Perusahaan startup asal Negeri Prancis baru saja membuat chatbot yang dinamakan ‘Jam’. Yang membedakannya dari chatbot lain, Jam dapat berbincang layaknya manusia melalui pesan teks. Bahkan, alat ini juga dapat melaporkan berita dengan gaya informal ini kepada para pembacanya.


Photo: Pexels

Jam bisa diajak chat lewat Facebook Messenger. Ketika pengguna memulai chatting, chatbot ini bakal membalas dengan nada bicara yang santai seperti seorang teman. Ia juga akan mengirimkan emoticon, gif kekinian, dan tautan ke konten yang tengah viral.

Sederhananya, Jam berfungsi untuk membahas berita maupun cerita dengan berbagai topik seperti band favorit pengguna. Setelah pengguna menentukan subjek, Jam akan menawarkan serangkaian informasi seperti jika pengguna hendak mendiskusikan film, chatbot segera menautkannya ke cuplikan video terkait film tersebut.

Alih-alih menunggu pengguna mengajukan pertanyaan, Jam justru memimpin dengan menanyakan terlebih dulu kepada pengguna. Dari jawaban pengguna itulah, lantas Jam akan memberikan topik yang merespon ketertarikan lawan bicaranya.

“Mengingat kemungkinan teknologi bot ini harus memimpin percakapan bukan sebaliknya. Jika tidak, maka akan sangat cepat dibatasi,” ujar Co-Founder Jam, Marjolaine Grondin, sebagaimana dilansir dari AFP.

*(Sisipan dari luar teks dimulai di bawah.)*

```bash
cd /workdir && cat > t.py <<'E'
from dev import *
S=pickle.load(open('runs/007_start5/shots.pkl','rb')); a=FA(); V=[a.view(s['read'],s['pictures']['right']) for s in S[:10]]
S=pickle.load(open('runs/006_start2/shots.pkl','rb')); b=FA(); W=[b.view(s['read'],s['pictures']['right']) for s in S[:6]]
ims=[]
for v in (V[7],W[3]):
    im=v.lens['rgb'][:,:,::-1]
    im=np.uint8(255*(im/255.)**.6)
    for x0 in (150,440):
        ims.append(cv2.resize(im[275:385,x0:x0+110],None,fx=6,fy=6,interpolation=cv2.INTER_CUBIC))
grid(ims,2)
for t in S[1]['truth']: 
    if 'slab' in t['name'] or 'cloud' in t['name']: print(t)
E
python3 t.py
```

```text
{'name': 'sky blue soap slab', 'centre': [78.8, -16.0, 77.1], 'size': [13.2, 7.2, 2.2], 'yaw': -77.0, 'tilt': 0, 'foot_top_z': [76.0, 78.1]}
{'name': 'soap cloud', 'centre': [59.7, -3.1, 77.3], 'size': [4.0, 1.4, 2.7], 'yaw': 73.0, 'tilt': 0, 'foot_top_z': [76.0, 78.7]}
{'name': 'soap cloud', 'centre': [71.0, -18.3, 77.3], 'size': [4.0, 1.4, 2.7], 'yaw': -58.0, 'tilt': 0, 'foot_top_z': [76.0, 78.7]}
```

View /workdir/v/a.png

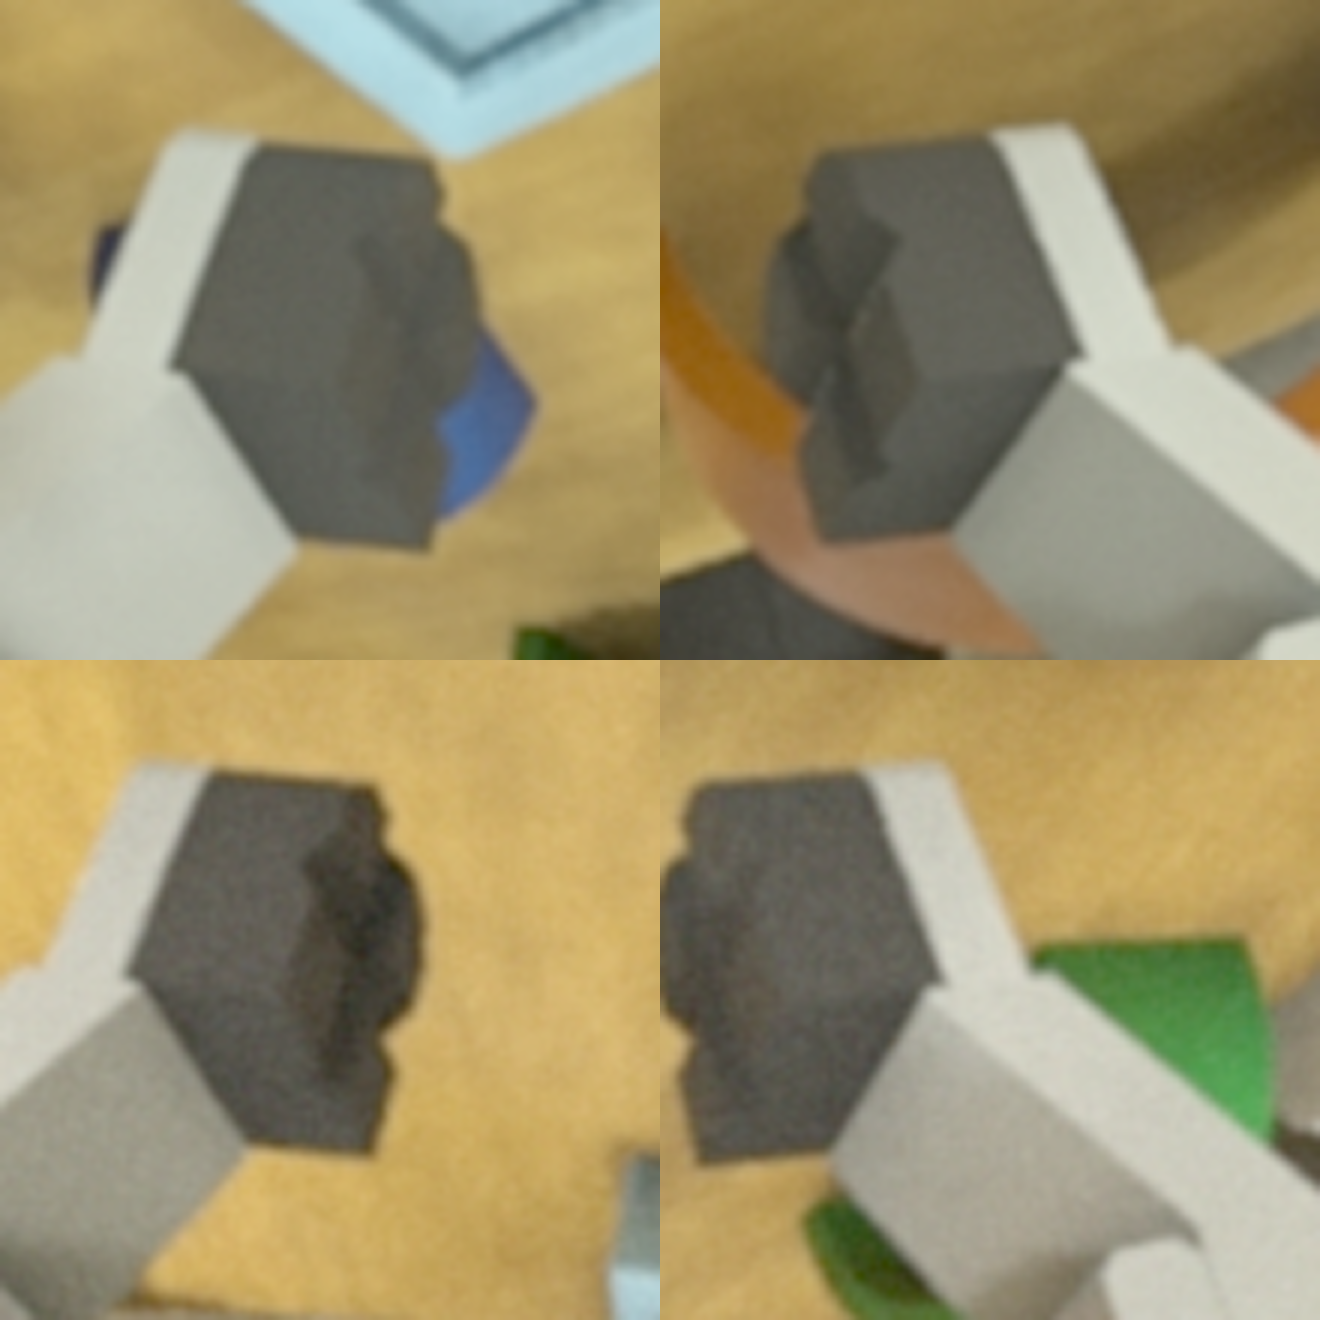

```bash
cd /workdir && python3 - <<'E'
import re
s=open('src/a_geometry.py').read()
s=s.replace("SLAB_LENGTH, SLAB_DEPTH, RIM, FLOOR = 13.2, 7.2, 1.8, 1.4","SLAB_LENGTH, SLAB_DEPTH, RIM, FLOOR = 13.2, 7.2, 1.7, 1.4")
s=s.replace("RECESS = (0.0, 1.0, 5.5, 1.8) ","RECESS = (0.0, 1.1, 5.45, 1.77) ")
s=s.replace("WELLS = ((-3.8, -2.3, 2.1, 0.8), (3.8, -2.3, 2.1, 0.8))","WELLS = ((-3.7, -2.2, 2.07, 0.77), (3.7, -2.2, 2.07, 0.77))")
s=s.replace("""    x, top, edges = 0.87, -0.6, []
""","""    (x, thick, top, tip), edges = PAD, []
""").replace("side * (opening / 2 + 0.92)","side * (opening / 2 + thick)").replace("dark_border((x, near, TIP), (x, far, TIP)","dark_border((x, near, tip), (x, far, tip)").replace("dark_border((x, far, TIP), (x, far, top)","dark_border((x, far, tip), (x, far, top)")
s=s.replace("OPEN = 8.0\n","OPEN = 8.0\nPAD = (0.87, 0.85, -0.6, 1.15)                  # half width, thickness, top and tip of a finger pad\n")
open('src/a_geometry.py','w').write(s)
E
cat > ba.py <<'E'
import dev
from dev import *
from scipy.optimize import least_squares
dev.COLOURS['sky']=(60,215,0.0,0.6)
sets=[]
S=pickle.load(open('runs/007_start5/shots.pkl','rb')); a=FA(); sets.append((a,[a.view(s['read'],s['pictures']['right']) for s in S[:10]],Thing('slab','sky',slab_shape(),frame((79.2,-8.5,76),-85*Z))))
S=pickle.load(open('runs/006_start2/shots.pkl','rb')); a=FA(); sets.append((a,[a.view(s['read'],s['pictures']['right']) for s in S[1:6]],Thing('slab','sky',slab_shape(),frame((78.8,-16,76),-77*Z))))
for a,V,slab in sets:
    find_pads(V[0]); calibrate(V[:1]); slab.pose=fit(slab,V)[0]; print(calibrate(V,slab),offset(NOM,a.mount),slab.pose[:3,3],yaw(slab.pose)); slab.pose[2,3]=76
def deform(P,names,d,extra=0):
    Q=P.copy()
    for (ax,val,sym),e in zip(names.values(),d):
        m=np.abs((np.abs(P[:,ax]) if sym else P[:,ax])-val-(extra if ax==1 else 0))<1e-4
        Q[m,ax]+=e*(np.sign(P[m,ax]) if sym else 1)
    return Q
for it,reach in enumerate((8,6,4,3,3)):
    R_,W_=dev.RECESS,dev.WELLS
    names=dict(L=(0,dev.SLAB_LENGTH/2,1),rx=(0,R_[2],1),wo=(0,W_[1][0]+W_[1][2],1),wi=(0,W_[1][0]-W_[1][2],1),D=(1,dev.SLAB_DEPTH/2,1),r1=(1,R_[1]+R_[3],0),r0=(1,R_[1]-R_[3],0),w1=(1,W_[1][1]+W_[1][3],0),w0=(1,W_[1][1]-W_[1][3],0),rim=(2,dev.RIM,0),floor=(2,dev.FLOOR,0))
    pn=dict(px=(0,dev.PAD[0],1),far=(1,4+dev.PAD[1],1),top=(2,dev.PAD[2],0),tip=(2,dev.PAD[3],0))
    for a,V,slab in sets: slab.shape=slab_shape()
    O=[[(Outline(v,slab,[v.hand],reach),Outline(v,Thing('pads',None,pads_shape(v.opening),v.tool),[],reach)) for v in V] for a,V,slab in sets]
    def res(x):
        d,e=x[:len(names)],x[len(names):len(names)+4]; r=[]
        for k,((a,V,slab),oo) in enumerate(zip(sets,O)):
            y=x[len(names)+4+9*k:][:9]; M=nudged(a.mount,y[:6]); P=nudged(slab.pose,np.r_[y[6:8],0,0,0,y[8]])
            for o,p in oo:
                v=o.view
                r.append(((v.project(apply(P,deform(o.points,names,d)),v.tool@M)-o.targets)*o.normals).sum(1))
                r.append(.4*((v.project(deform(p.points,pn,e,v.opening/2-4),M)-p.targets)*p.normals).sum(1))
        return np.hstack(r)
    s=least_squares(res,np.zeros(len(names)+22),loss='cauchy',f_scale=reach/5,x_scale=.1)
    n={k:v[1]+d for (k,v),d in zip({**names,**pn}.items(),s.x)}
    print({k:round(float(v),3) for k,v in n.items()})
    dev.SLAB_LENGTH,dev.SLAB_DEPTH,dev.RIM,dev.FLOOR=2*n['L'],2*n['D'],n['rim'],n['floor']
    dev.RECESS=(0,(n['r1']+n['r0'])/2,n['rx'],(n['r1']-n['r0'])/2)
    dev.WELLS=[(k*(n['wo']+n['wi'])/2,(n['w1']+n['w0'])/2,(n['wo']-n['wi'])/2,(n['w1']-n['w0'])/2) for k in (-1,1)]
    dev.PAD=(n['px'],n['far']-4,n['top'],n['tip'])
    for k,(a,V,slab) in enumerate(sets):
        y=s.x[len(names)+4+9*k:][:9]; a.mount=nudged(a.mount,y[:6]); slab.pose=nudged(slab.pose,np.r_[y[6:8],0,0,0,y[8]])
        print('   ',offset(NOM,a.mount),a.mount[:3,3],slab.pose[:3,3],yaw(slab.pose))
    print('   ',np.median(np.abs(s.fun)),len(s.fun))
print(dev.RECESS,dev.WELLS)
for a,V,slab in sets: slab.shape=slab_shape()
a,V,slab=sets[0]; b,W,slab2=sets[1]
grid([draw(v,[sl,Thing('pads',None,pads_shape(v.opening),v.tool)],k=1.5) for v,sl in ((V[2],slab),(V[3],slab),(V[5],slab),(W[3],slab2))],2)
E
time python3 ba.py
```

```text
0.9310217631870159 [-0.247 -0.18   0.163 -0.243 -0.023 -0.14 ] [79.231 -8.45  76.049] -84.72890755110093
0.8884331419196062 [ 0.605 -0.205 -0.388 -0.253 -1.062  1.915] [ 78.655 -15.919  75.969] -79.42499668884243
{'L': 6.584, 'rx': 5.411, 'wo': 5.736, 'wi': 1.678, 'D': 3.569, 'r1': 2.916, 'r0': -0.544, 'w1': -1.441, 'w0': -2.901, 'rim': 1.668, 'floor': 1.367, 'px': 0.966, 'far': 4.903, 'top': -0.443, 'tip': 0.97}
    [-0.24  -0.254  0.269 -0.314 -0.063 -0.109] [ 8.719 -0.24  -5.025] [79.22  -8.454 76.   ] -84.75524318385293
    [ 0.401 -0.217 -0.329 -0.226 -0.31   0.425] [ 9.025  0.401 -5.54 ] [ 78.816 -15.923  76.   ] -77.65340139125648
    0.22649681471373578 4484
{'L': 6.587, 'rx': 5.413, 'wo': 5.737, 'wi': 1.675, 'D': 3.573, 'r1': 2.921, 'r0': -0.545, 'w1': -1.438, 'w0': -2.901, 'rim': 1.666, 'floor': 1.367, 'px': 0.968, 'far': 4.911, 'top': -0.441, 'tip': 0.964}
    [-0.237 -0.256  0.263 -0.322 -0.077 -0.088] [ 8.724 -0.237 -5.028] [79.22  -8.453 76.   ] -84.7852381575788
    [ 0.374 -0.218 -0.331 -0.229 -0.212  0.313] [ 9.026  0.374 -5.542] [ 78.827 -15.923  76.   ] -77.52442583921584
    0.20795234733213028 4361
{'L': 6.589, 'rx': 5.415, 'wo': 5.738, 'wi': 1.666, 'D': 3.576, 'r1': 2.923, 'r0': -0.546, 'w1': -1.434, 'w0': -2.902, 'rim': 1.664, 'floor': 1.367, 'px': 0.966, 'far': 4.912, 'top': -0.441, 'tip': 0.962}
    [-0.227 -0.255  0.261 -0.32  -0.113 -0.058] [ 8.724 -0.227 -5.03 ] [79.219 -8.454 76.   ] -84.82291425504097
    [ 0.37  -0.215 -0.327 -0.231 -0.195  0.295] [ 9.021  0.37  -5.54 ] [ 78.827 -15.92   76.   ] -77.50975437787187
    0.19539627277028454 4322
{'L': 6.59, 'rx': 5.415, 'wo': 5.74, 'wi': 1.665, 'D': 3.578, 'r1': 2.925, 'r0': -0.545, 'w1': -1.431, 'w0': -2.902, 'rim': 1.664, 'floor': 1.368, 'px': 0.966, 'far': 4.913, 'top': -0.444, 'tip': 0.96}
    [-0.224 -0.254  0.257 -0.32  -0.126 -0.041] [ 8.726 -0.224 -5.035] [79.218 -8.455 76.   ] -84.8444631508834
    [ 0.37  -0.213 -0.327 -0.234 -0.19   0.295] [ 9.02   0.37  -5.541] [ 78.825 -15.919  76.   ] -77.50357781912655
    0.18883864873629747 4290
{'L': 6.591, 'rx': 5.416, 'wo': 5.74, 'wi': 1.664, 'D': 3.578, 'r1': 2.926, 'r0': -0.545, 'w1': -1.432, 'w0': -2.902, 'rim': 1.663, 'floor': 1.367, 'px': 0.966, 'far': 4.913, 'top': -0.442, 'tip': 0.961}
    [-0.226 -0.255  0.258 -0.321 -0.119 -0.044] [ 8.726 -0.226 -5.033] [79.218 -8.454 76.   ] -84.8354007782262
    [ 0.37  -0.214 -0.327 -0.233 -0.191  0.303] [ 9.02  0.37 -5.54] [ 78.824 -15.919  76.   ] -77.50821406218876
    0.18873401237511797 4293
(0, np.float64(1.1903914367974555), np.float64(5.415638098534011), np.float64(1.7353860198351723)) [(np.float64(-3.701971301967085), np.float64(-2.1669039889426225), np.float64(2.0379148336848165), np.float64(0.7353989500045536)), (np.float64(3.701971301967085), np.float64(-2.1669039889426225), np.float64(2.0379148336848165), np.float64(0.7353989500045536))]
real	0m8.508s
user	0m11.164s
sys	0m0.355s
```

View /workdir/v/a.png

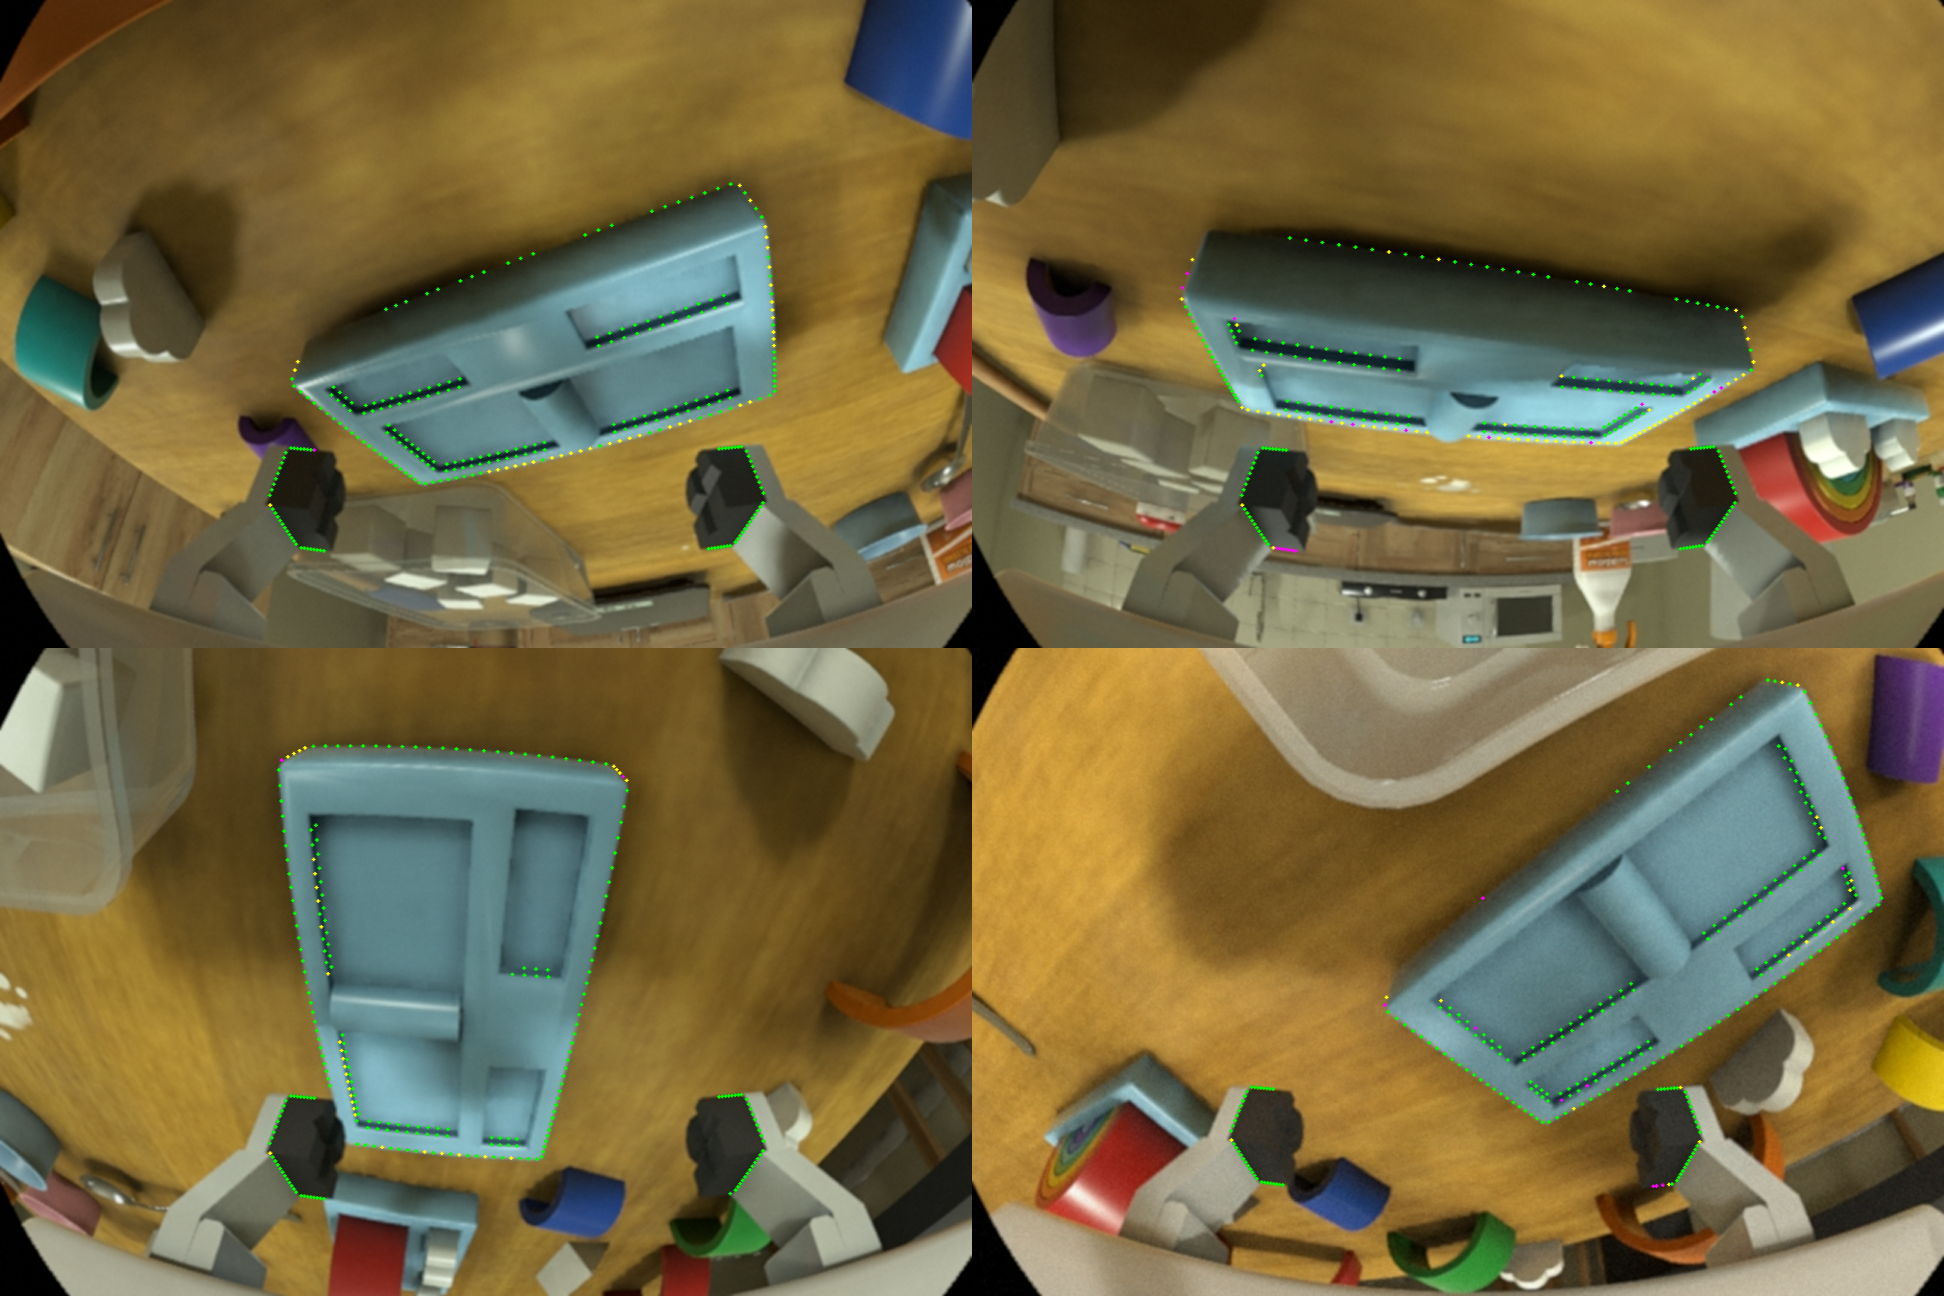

Pengguna juga dapat mengetikkan respon kepada Jam. Namun, chatbot ini bisa bekerja lebih baik jika pengguna cukup mengklik salah satu dari beberapa jawaban yang tersedia di chatbot tersebut.

Pertama kali Jam diluncurkan pada tahun 2016. Sampai sekarang, chatbot itu telah digunakan oleh 150 ribu orang di Prancis.

Teknologi chatbot mulai digandrungi sejumlah perusahaan sejak beberapa tahun terakhir. Salah satu perusahaan teknologi raksasa AS, Microsoft pun telah meluncurkan chatbot di tahun 2016.

Interaksi pengguna atas tautan yang dikirim lewat percakapan chatbot ini juga disebut lebih tinggi. Hal ini seperti yang diamati BBC, dimana presentase tautannya di klik ketika dikirim via chatbot lebih tinggi dari platform lain.

Produser Pengembangan Bot untuk BBC News Labs, Grant Heinrich menyebut pembacanya 12 kali lebih banyak mengakses buletin harian BBC melalui chatbot daripada yang dikirimkan lewat email.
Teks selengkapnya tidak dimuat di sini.